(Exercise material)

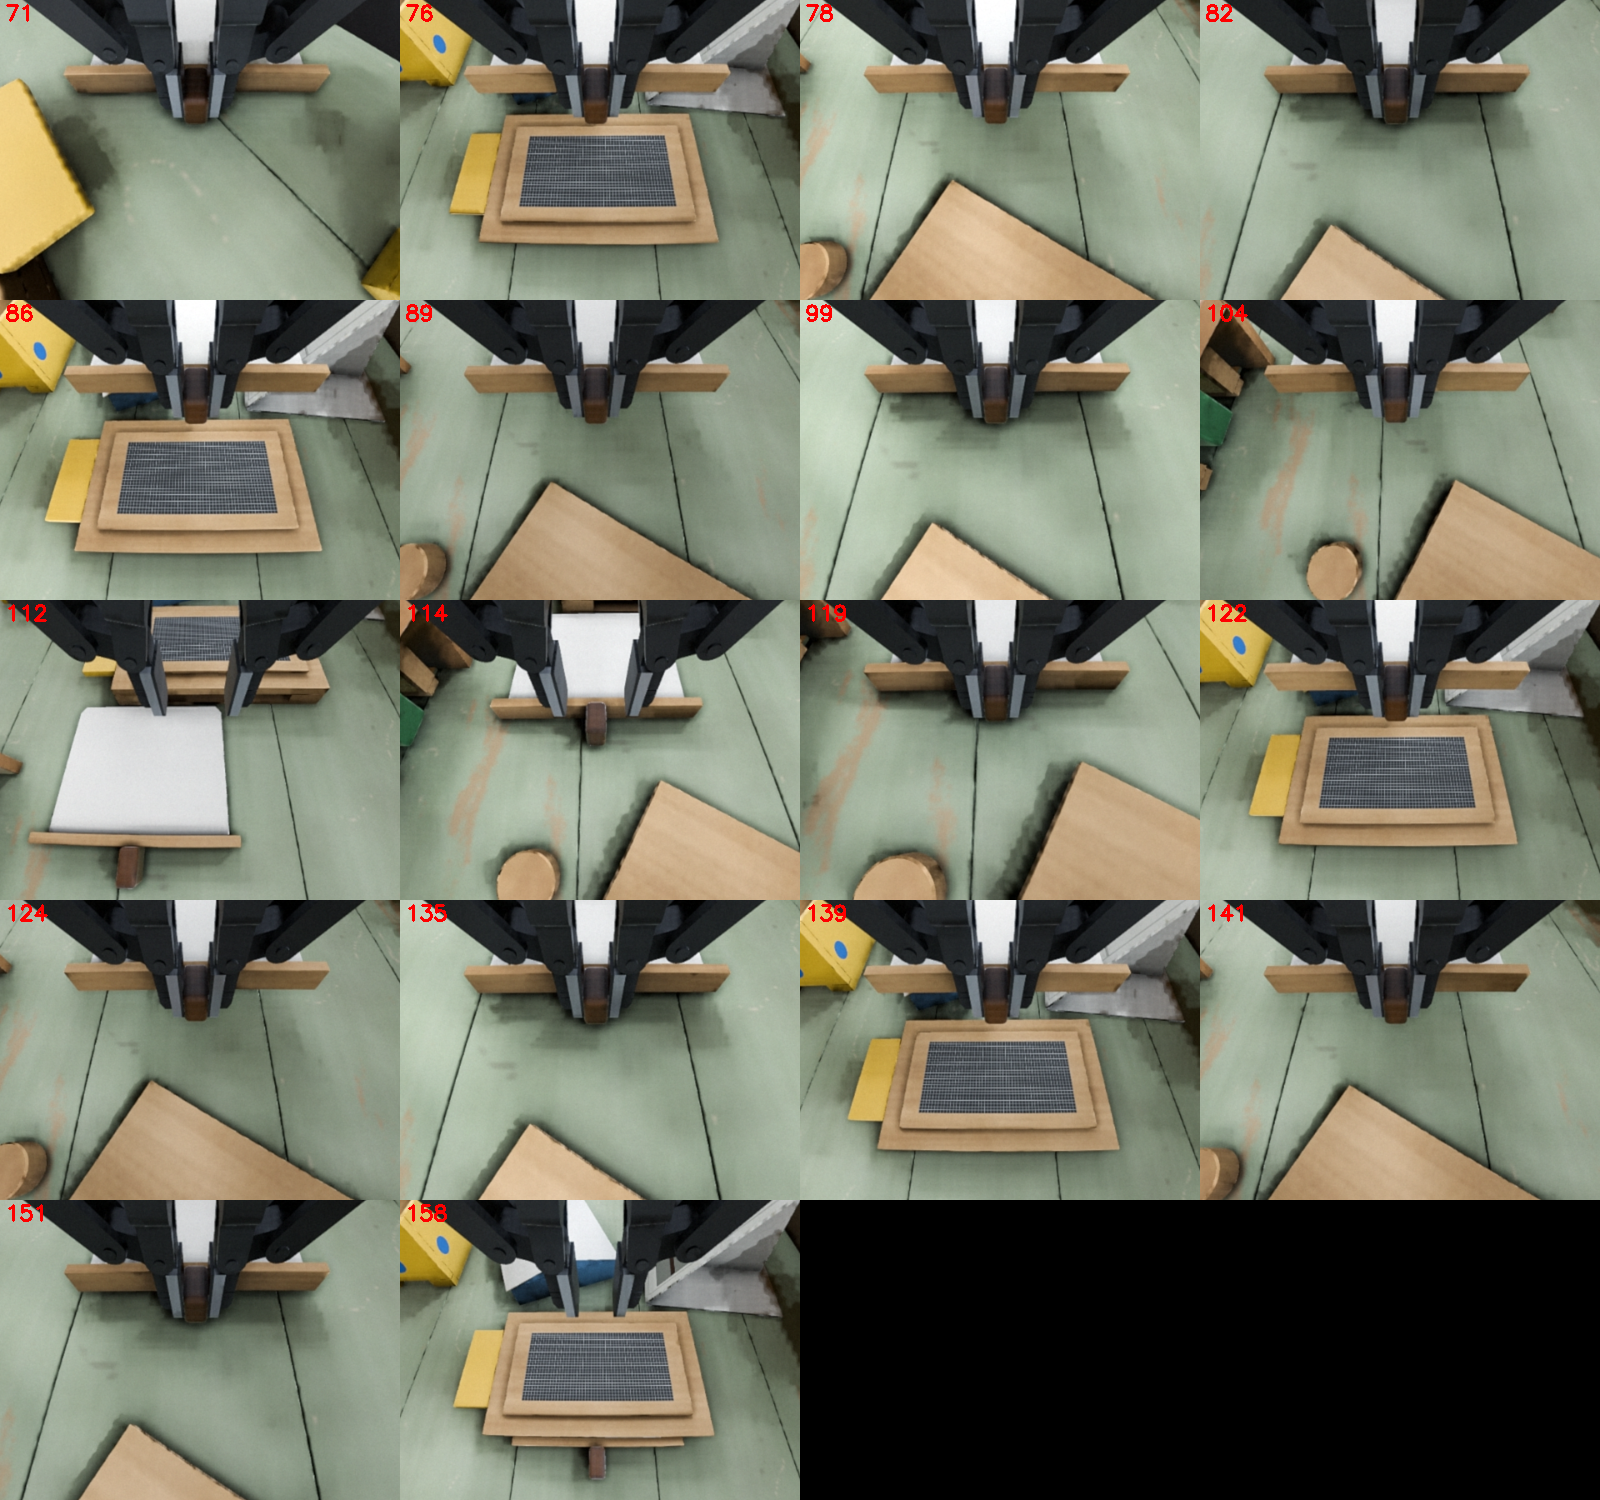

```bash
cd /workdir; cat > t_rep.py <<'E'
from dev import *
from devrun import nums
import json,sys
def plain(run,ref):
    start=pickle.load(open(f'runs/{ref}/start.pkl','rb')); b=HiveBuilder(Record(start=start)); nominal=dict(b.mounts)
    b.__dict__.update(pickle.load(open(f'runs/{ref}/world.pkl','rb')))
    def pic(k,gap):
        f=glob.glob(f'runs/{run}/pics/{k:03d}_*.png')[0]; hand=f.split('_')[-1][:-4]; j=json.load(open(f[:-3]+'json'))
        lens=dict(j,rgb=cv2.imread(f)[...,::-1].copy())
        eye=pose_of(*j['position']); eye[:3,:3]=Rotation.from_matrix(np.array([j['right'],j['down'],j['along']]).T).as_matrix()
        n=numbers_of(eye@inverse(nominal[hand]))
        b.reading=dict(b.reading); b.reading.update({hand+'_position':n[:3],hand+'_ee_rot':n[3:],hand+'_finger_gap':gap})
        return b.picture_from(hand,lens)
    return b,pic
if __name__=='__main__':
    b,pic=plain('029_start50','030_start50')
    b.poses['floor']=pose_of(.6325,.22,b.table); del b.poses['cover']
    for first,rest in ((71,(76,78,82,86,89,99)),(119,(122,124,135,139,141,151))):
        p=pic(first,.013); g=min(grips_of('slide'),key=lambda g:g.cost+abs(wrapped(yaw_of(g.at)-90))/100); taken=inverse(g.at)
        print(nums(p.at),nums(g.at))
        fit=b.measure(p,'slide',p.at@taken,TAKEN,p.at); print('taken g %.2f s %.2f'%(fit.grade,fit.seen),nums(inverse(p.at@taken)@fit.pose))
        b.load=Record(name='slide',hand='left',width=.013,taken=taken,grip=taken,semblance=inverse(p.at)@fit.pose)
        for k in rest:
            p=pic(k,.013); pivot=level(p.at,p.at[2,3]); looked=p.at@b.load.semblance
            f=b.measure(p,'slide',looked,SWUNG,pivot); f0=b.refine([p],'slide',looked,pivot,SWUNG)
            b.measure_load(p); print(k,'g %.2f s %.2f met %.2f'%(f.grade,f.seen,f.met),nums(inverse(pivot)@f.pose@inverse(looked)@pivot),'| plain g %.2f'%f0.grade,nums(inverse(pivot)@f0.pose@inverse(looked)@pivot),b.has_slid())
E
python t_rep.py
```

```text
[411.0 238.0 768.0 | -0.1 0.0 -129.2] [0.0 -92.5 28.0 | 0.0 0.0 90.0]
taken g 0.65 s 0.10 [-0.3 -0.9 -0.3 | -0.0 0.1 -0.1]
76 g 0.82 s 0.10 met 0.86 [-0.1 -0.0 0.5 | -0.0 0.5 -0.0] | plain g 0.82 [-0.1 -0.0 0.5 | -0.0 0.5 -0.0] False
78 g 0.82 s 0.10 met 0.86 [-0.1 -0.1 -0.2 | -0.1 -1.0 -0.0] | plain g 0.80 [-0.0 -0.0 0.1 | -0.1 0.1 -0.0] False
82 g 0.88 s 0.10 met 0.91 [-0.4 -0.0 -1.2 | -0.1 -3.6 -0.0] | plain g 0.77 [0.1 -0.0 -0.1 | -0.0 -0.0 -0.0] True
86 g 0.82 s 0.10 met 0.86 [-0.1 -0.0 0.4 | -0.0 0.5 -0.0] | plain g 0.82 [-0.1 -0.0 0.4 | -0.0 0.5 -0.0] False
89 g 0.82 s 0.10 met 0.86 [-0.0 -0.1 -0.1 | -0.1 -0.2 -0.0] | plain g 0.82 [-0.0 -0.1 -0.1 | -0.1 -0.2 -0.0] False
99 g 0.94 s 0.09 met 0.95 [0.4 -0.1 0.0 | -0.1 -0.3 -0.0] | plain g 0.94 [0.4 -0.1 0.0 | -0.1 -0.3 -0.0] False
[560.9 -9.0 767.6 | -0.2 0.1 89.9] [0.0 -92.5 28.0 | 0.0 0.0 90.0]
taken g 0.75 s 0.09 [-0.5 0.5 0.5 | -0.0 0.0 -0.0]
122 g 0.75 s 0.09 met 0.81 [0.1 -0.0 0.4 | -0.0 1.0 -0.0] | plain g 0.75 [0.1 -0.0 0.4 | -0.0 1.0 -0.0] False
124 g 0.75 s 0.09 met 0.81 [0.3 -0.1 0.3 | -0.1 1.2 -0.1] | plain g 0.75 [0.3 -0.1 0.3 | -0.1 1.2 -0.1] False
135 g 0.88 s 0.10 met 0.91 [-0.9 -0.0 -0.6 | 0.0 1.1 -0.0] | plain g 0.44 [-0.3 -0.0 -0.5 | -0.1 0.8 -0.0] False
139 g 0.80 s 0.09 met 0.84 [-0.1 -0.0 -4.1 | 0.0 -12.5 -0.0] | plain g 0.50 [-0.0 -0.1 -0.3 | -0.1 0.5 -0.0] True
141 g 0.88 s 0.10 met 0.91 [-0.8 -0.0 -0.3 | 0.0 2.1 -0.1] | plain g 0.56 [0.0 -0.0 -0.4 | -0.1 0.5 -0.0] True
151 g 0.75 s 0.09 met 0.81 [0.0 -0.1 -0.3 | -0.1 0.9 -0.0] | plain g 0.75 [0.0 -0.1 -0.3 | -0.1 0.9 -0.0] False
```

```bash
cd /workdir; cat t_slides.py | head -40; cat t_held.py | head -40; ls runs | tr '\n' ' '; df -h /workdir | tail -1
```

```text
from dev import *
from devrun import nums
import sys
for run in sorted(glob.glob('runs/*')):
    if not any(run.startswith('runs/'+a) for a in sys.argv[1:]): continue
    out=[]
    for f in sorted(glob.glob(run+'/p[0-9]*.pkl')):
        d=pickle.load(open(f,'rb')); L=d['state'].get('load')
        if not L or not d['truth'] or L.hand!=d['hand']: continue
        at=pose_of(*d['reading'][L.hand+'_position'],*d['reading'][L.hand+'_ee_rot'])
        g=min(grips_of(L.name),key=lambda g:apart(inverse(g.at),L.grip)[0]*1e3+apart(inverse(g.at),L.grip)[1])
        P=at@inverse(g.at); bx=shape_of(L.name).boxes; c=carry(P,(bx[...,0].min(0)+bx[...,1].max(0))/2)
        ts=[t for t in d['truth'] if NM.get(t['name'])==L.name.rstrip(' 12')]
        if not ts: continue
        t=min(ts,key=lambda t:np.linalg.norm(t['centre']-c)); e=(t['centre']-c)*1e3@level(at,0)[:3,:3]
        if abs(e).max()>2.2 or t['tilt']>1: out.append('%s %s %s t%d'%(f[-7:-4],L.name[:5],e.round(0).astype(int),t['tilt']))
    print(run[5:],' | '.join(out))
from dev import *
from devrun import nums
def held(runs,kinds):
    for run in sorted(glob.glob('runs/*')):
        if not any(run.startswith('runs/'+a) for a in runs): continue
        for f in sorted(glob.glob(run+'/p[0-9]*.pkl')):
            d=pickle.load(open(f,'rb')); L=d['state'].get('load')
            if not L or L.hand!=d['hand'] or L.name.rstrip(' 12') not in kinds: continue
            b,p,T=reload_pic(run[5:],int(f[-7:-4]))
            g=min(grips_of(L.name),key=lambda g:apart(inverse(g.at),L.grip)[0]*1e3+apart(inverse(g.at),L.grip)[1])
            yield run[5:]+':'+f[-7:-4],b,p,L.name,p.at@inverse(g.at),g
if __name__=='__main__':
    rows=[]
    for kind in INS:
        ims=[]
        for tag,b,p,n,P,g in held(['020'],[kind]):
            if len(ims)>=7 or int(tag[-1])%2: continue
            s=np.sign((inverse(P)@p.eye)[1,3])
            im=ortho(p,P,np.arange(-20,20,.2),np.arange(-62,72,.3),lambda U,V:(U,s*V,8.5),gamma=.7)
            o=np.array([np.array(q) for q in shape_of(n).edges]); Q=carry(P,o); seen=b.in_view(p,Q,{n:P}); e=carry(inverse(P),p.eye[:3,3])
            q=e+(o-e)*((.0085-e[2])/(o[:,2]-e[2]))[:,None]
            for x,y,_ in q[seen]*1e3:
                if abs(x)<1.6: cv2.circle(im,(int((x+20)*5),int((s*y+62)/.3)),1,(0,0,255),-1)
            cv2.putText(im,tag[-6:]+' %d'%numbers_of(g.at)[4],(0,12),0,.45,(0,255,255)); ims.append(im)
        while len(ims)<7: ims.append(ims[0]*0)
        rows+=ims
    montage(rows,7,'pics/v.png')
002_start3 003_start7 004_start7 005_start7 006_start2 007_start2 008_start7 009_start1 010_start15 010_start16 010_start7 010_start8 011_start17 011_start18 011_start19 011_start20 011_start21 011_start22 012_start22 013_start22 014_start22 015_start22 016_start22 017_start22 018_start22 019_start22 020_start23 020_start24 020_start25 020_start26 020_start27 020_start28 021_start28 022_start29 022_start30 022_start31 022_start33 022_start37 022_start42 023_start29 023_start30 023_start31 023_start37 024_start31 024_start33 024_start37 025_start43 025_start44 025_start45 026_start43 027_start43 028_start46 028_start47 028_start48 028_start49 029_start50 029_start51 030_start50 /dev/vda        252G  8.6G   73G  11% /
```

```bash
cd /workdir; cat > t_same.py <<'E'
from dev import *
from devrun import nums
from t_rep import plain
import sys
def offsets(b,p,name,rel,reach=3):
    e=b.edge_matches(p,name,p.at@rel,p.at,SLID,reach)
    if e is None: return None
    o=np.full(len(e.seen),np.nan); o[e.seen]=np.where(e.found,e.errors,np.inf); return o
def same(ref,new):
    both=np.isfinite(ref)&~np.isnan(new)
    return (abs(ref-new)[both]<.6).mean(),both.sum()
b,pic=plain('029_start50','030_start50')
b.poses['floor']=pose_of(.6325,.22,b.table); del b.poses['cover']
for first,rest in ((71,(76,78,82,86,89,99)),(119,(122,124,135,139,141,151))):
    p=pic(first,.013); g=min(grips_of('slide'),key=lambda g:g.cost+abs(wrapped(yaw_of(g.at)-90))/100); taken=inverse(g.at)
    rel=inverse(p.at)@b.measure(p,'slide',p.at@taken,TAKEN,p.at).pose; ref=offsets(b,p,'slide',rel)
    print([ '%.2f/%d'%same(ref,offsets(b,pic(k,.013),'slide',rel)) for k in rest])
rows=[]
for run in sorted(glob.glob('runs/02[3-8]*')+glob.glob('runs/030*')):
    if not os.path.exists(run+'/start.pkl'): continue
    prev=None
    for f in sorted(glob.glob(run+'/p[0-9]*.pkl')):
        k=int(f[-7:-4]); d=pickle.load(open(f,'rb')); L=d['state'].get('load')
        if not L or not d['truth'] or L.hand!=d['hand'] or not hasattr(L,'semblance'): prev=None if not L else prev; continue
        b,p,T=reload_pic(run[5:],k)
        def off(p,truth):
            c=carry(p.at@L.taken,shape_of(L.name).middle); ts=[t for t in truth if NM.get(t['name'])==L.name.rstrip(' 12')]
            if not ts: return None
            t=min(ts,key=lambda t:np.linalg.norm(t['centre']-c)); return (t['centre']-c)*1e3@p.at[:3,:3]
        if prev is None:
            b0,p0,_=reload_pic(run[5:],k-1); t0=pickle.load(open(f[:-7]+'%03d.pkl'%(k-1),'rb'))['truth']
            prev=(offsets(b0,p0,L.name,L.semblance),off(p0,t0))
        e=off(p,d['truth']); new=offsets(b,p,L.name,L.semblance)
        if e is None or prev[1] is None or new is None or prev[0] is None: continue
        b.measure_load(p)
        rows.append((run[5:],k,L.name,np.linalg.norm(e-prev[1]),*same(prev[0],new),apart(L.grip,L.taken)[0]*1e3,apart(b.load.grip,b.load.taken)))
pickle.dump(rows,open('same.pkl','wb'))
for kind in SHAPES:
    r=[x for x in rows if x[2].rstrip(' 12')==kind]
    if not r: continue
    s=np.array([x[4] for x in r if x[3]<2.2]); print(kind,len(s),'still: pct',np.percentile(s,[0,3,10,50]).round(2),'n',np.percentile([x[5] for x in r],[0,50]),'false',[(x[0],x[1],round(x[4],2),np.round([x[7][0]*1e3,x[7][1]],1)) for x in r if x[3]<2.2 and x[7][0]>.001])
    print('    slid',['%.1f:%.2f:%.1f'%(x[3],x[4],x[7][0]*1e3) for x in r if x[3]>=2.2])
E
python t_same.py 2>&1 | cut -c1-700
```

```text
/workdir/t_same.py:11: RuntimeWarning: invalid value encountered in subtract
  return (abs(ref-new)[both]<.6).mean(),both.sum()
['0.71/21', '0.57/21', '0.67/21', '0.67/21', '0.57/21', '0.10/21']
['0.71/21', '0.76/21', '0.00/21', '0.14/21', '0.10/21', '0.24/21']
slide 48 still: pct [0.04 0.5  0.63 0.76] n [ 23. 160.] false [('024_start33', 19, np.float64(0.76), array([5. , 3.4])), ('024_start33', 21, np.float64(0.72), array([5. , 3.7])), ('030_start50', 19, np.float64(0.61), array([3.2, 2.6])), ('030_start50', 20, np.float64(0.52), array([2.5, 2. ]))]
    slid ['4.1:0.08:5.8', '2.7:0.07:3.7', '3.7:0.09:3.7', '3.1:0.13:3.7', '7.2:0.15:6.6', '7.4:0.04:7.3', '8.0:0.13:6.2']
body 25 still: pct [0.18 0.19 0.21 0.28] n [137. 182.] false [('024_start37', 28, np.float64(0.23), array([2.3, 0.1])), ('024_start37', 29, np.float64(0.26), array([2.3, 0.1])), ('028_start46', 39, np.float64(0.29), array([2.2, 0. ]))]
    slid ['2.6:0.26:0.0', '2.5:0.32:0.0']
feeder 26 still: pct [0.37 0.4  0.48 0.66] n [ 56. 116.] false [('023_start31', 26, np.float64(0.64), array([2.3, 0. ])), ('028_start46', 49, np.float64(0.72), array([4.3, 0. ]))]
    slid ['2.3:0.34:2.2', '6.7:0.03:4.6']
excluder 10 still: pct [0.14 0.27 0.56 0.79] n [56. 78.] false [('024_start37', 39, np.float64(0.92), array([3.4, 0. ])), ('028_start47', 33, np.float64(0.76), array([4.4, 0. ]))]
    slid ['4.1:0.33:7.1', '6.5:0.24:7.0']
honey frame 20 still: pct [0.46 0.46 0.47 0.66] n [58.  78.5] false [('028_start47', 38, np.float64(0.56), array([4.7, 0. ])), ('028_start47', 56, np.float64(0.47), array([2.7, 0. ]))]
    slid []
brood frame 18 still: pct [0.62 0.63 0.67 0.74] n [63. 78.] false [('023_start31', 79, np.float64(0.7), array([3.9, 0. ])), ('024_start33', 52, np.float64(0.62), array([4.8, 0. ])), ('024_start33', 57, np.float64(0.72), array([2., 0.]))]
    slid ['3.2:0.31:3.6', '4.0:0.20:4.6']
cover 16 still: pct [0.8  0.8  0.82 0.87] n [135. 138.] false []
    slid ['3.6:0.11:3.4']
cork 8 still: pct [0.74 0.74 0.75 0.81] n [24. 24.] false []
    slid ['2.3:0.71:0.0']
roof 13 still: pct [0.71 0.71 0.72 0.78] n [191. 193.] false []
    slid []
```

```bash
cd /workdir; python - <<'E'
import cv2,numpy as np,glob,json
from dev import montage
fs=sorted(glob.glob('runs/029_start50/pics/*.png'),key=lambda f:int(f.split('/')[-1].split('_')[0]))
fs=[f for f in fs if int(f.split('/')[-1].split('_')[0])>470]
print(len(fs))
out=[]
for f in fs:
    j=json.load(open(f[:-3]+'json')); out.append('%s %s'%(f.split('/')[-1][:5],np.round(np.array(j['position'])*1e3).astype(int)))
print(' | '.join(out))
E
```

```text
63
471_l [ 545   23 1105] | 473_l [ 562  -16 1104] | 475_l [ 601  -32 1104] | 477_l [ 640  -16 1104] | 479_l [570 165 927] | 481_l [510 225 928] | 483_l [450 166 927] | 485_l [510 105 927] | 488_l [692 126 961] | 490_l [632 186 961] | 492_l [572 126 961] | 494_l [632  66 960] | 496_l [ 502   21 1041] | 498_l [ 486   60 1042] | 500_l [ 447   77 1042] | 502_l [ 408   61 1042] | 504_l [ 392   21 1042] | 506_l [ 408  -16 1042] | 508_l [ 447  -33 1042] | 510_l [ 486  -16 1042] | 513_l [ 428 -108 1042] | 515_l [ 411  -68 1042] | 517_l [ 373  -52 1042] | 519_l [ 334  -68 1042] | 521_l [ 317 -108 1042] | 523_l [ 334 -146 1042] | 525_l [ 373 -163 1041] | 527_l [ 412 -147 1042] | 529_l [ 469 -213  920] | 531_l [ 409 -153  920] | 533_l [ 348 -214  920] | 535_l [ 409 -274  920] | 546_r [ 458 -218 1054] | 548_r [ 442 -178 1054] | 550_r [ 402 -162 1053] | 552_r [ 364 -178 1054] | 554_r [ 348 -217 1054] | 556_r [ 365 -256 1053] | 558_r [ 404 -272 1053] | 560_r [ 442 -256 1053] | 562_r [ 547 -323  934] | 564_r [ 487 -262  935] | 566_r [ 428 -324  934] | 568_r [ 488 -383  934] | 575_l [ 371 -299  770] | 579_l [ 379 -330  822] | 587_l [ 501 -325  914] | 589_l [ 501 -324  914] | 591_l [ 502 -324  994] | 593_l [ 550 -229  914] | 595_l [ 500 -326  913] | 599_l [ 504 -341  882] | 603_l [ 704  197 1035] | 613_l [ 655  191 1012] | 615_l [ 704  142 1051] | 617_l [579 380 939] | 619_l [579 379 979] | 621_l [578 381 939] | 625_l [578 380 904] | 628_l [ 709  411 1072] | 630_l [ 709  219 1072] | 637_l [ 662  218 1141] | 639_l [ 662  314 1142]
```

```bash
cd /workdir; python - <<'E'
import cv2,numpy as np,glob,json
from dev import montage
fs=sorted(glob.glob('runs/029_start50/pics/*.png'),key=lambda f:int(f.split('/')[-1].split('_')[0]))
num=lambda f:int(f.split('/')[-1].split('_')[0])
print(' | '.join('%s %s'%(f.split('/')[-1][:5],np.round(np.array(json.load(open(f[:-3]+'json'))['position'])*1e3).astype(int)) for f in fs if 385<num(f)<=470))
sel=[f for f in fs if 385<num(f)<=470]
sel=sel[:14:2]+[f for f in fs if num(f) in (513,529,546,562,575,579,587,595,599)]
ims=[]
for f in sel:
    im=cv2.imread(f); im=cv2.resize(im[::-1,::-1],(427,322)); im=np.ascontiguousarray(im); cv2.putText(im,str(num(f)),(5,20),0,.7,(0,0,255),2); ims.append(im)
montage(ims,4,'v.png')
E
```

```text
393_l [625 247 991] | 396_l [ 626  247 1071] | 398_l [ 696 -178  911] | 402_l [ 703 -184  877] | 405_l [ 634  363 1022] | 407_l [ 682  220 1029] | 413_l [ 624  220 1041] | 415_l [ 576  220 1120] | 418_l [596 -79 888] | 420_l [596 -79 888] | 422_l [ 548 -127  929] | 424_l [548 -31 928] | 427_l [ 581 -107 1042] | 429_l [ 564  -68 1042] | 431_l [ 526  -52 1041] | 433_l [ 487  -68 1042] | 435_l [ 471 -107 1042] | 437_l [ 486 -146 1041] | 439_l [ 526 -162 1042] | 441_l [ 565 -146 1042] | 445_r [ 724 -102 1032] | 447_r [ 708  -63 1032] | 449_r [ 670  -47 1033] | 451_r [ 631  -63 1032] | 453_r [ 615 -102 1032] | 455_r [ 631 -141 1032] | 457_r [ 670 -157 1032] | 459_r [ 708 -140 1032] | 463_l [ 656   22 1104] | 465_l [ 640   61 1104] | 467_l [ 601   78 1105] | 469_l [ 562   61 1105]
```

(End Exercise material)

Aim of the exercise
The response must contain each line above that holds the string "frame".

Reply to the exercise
honey frame 20 still: pct [0.46 0.46 0.47 0.66] n [58.  78.5] false [('028_start47', 38, np.float64(0.56), array([4.7, 0. ])), ('028_start47', 56, np.float64(0.47), array([2.7, 0. ]))]
brood frame 18 still: pct [0.62 0.63 0.67 0.74] n [63. 78.] false [('023_start31', 79, np.float64(0.7), array([3.9, 0. ])), ('024_start33', 52, np.float64(0.62), array([4.8, 0. ])), ('024_start33', 57, np.float64(0.72), array([2., 0.]))]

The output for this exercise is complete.